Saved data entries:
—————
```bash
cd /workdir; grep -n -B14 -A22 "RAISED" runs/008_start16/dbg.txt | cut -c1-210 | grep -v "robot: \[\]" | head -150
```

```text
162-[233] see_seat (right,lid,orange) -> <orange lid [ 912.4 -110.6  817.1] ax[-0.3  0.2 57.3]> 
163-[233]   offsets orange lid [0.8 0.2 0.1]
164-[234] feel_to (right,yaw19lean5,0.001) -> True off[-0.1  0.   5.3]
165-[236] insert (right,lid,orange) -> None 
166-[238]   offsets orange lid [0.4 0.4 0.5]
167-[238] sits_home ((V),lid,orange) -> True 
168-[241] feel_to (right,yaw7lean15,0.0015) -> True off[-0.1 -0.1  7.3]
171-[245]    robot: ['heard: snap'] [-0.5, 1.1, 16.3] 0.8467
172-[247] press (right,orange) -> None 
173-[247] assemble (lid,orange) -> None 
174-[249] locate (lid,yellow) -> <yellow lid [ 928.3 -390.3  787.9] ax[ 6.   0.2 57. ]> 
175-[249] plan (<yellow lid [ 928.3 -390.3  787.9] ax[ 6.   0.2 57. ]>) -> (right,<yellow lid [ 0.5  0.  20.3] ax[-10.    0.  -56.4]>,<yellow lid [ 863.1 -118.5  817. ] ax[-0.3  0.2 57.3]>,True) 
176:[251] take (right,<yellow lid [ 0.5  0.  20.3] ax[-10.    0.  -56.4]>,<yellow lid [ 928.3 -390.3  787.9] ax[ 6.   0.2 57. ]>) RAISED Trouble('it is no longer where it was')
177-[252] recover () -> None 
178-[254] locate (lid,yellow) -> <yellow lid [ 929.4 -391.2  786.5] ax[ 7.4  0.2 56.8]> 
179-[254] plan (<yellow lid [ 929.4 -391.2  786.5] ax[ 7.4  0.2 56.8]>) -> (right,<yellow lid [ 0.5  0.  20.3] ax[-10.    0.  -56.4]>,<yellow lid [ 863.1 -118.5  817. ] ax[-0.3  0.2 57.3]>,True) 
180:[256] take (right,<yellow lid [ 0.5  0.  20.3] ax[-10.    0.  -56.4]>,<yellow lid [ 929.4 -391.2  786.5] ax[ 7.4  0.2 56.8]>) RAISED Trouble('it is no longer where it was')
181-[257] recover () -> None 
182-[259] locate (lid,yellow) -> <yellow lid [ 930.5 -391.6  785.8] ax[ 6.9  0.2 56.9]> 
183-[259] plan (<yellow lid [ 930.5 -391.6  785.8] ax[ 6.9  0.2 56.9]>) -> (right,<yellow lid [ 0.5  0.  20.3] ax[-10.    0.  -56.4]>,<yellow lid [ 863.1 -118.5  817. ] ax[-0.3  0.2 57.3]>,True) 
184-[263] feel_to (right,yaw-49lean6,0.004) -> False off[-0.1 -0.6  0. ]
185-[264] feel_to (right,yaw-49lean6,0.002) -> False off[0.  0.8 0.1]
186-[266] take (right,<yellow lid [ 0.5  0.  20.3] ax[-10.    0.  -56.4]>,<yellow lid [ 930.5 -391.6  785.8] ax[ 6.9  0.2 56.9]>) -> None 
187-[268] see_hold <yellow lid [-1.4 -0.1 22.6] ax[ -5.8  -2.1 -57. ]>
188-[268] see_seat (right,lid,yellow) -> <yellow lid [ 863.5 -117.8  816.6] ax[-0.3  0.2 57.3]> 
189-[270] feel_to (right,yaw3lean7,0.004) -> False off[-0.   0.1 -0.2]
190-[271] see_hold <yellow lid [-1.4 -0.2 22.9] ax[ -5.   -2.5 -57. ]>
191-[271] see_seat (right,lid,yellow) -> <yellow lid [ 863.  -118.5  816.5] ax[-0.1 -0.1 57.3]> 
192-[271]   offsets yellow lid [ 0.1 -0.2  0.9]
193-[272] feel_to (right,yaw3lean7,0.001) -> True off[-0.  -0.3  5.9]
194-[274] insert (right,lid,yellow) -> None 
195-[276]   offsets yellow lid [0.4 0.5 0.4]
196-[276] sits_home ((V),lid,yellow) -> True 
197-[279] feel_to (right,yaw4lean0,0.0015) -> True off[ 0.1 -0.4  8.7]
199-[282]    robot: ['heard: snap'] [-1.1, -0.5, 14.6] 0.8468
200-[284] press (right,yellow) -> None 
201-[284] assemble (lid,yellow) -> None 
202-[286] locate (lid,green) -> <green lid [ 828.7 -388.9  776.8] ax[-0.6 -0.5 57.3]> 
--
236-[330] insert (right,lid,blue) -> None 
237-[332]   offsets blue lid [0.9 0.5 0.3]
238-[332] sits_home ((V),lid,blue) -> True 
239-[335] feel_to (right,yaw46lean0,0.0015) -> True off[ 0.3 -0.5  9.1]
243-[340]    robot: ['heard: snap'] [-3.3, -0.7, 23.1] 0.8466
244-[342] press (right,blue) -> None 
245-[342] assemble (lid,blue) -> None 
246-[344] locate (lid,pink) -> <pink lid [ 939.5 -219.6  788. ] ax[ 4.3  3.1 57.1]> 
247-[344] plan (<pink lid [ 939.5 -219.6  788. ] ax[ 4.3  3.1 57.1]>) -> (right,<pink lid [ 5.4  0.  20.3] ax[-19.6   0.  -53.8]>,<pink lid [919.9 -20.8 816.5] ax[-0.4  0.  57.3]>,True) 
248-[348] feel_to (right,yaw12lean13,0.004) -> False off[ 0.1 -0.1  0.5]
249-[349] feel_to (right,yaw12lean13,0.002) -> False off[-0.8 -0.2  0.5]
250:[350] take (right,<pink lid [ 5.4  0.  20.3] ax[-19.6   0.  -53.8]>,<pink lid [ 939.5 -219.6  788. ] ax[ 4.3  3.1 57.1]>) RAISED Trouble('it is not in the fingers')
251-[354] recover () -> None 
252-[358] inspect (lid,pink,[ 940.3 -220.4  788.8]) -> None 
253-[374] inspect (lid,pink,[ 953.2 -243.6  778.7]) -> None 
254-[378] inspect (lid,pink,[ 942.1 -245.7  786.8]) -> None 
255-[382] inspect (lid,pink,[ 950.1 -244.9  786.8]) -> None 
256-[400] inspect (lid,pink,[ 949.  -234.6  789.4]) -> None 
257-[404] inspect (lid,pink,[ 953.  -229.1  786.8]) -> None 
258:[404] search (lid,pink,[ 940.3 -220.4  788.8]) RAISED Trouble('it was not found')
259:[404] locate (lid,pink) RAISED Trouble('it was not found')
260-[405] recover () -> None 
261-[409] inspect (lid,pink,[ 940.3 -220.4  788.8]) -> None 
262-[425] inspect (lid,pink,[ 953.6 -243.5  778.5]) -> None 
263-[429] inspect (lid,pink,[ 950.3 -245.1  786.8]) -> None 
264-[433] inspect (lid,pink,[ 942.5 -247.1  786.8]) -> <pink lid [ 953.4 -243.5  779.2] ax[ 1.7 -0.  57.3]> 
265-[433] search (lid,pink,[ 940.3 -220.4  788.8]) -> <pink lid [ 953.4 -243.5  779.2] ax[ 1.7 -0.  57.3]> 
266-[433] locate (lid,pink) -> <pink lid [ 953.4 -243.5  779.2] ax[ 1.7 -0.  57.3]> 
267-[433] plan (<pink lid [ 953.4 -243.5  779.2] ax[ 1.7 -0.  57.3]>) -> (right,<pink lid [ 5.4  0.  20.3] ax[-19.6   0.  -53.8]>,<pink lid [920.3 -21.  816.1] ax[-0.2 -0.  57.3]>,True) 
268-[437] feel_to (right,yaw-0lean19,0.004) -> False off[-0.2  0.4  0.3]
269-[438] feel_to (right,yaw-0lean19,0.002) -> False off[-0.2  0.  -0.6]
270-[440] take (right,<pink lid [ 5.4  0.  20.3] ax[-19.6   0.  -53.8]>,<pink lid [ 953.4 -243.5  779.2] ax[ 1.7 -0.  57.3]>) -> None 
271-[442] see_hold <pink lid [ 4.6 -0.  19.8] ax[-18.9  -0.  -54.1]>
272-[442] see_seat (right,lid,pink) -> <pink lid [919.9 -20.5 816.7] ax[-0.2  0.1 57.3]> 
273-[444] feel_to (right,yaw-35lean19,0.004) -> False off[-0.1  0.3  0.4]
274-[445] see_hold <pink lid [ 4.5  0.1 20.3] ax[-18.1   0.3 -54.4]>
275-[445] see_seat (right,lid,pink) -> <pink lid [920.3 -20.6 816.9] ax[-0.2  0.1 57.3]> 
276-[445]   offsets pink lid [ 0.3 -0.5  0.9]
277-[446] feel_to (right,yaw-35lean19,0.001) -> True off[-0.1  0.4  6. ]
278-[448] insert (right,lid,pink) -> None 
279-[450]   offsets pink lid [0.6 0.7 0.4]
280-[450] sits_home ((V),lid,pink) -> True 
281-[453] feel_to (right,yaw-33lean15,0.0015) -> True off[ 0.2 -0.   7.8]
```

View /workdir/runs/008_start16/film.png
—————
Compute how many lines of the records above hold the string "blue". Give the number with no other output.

5